DI LÀ DAL FIUME E TRA GLI ALBERI di
Paula Ortiz, con Liev Schreiber, Matilda De Angelis, Josh Hutcherson
Ernest
Hemingway, gran cacciatore e reduce da due guerre mondiali, è piuttosto malconcio. Il dottore parla di trombosi cardiaca, gli suggerisce di andare in ospedale. Cosa che lo scrittore – fumatore e bevitore con ritmi che oggi non sono neppure immaginabili – sdegnosamente rifiuta. Non è chiaro – nel film – se perché non gli importa di morire, o perché ha deciso di vivere i giorni che gli restano all’altezza della sua leggenda. Nella finzione – esiste un romanzo con lo stesso titolo – si chiama colonnello Richard Cantwell.
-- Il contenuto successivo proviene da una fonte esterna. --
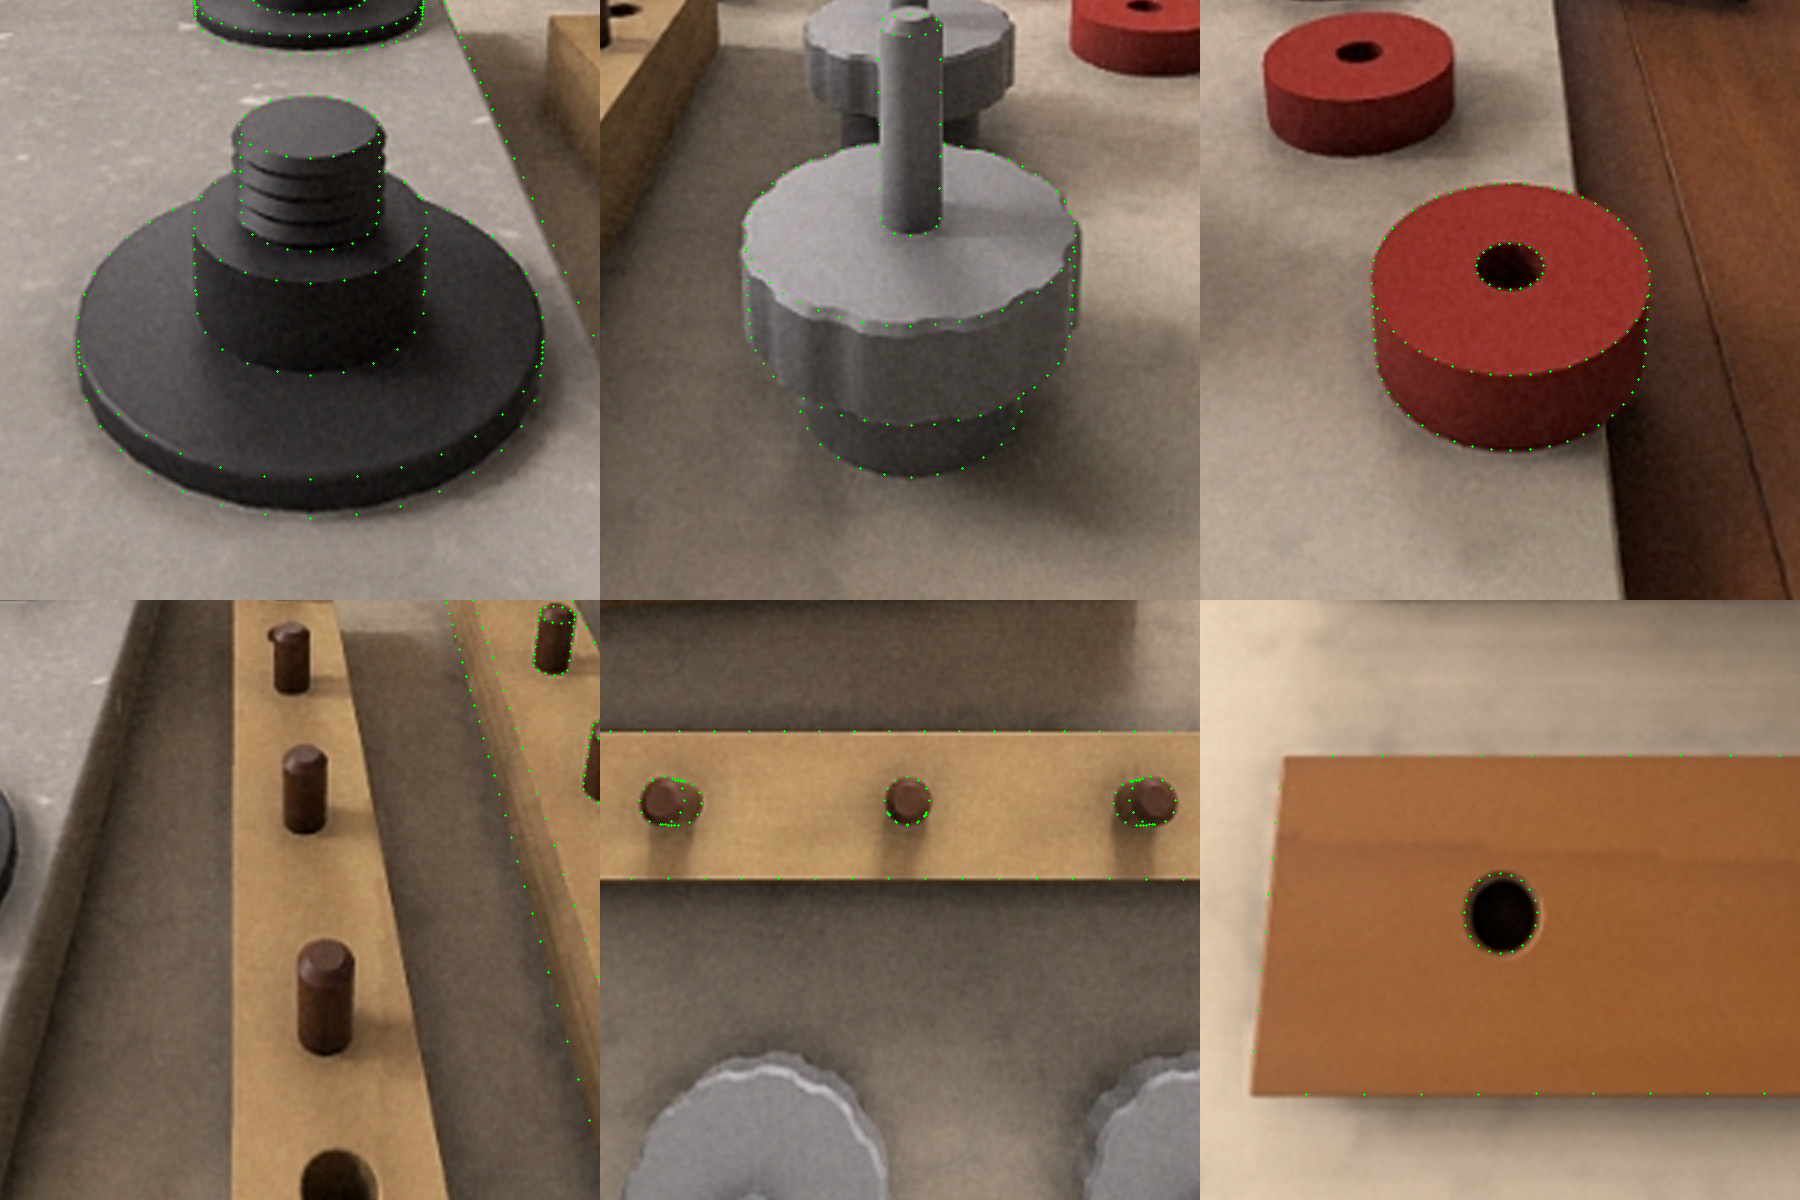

Tra gli acciacchi recenti, comincia a dolere anche una vecchia ferita di trent’anni prima, proprio nella campagna veneta di Fossalta. Incurante di tutto, sempre con un occhio alla bottiglia – per tristezza o raramente per allegria – il colonnello Cantwell vuole andare un’ultima volta nella laguna a caccia di anatre. I bambini, per colore locale, giocano tra gli edifici diroccati, restano in piedi solo le Madonne dipinte. Venezia è deserta, anche oltre il dovuto: il film è stato girato durante il covid. Con modi bruschi, il colonnello sale sul motoscafo di una bella ragazza, Renata Contarini – l’attrice è Matilda De Angelis, elegantemente vestita e impeccabile pilota, sempre nei canali deserti che più non si potrebbe. Lei naturalmente è fidanzata con un giovanotto, glielo ricorda mamma Laura Morante, assieme alla puntualità. Ma Liev Schreiber, malconcio e con la barba di pochi giorni, febbricitante, per un po’ dimentica le anatre.
TUTTO IN UN’ESTATE!
di Louise Courvoisier, con Clément Faveau, Mathis Bernard, Luna Garret,
Giovani
attori fenomenali, a cominciare dal protagonista Clément Faveau. E tutta la sua banda, che abita nella campagna del Giura francese. Siamo in Franche-Comté, capitale Besançon, all’estremo est della Francia. La regista ha trent’anni, è al suo primo film, ha congegnato una storia a lieto fine con quello che aveva a disposizione. Il formaggio soprattutto, grandi forme che il giovane Totone si carica in spalla, con apposite bretelle (possono pesare fino a 50 chili). L’estate è il tempo per girare con gli amici e ubriacarsi di birra, finché la dura realtà richiama all’ordine: suo padre, che fa il casaro, muore in un incidente. Totone non ha idea di quel che vuole fare da grande, sembra incapace di tutto, o almeno pasticcione. Tenta vari apprendistati, combinando solo guai. Ma ha una sorella piccola a cui badare: si chiama Claire (Luna Garret, altra debuttante già brava). Cocciuto e incosciente, si mette in testa di produrre il miglior formaggio della regione. E vincere il concorso agricolo che mette in palio 30 mila euro. Non sa da che parte si comincia, a parte mungere le mucche – e il formaggio della Franche-Comté è regolato da rigidissimi disciplinari. Totone trova il modo di rubare i segreti del mestiere. Ha un’amica più esperta, allevatrice di mucche, che lo aiuta. In cambio di qualche bacio ben dato. La fotografia di Elio Balezeaux ha già i colori della nostalgia. Louise Courvoisier ha curato ogni dettaglio, nel suo film a km zero.